Why roads? (Score:5, Insightful)
Okay, first up: I analyzed the 'Solar Freaking Roadways!!!' proposals so I know the arguments, though I think they glossed over or ignored numerous problems. My end thought was that it might be a neat system for a pedestrian walk area, where you don't have anything bigger than a golf cart traversing it.
That being said, I'm always willing to be proven wrong - it's relatively easy to get me to agree to a 100m/1km/1 Mile or so 'test strip'. 100m, for example, is long enough to get a truck completely onto the solar surface and drive for a bit - because the interface might be a destruction point. Something to study, obviously.
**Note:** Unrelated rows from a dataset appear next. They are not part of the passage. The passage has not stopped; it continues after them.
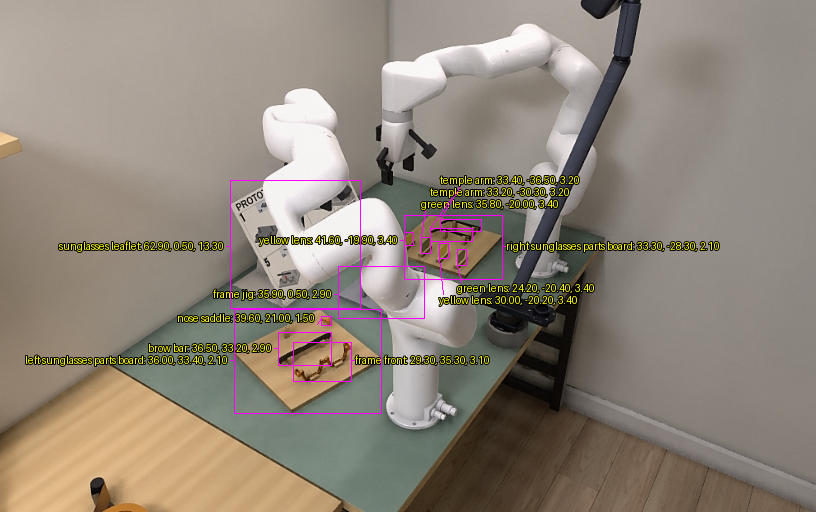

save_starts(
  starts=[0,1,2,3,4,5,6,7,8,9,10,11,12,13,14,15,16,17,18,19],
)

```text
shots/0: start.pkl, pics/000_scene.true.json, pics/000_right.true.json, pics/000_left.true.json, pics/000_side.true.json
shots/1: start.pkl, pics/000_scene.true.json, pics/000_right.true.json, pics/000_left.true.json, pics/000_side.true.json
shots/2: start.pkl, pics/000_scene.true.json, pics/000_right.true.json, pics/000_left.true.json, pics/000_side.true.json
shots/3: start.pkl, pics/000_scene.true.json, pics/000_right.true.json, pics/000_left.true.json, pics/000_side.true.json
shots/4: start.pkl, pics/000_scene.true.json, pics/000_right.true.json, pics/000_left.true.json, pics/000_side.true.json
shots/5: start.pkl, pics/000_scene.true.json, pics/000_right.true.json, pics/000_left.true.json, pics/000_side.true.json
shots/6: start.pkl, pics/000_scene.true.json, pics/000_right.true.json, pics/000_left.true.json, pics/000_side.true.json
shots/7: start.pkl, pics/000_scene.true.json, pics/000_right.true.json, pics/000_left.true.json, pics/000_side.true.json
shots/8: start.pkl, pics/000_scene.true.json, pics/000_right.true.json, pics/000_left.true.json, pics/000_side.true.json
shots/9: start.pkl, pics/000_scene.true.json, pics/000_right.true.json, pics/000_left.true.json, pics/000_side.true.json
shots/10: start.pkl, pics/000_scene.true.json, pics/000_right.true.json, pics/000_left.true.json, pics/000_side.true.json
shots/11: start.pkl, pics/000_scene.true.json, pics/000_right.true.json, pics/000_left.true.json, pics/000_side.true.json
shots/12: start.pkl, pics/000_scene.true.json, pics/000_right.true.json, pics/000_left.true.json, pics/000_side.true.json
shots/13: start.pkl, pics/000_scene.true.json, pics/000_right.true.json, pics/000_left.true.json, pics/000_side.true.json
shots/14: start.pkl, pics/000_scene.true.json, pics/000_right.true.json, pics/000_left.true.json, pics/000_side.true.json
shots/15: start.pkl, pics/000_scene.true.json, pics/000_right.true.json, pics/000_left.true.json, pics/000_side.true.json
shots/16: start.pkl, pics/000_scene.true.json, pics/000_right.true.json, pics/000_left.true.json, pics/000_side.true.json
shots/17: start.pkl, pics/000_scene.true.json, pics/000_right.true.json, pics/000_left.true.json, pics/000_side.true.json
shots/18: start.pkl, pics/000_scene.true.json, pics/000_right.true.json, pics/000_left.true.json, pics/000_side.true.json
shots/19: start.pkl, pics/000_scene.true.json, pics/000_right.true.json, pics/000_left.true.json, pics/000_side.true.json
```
Okay, the reasoning for 'solar roads' is a combination of displacement and synchronicity. By displacement, we mean that the surface of a properly constructed solar panel displaces other construction material - pavement, for a road. For something like a 'solar car park', solar panels are strong enough to replace the roof, not supplement it.
- Problem: Pavement is relatively incredibly cheap and durable.
Synchronicity: By this I mean that the substitution provides additional benefits. Solar roadways, for example, boasts that you could incorporate heating elements into their units such that when it snows you can avoid the need for plowing by melting the snow off the roads, then recoup the heat used via the solar panels. Problem - I don't think they've thought about heavy snows and that you get less light in winter.
Another 'benefit' would be using LED lighting to enable 'remapping' the control lanes on a road, signaling when it's safe to pass, etc...
They even said that the solar roads would be easier to repair - have a busted hexagonal panel? Pull up with a truck that has a robot arm that automatically unbolts and lifts the damaged panel and locks a replacement in. Each panel is supposed to be cheap because it's made in an automated factory.
As such, using the panels as 'roadway shade/shelter' such that things like rain and snow don't reach the road at all, and probably even block direct sun, is a much better use.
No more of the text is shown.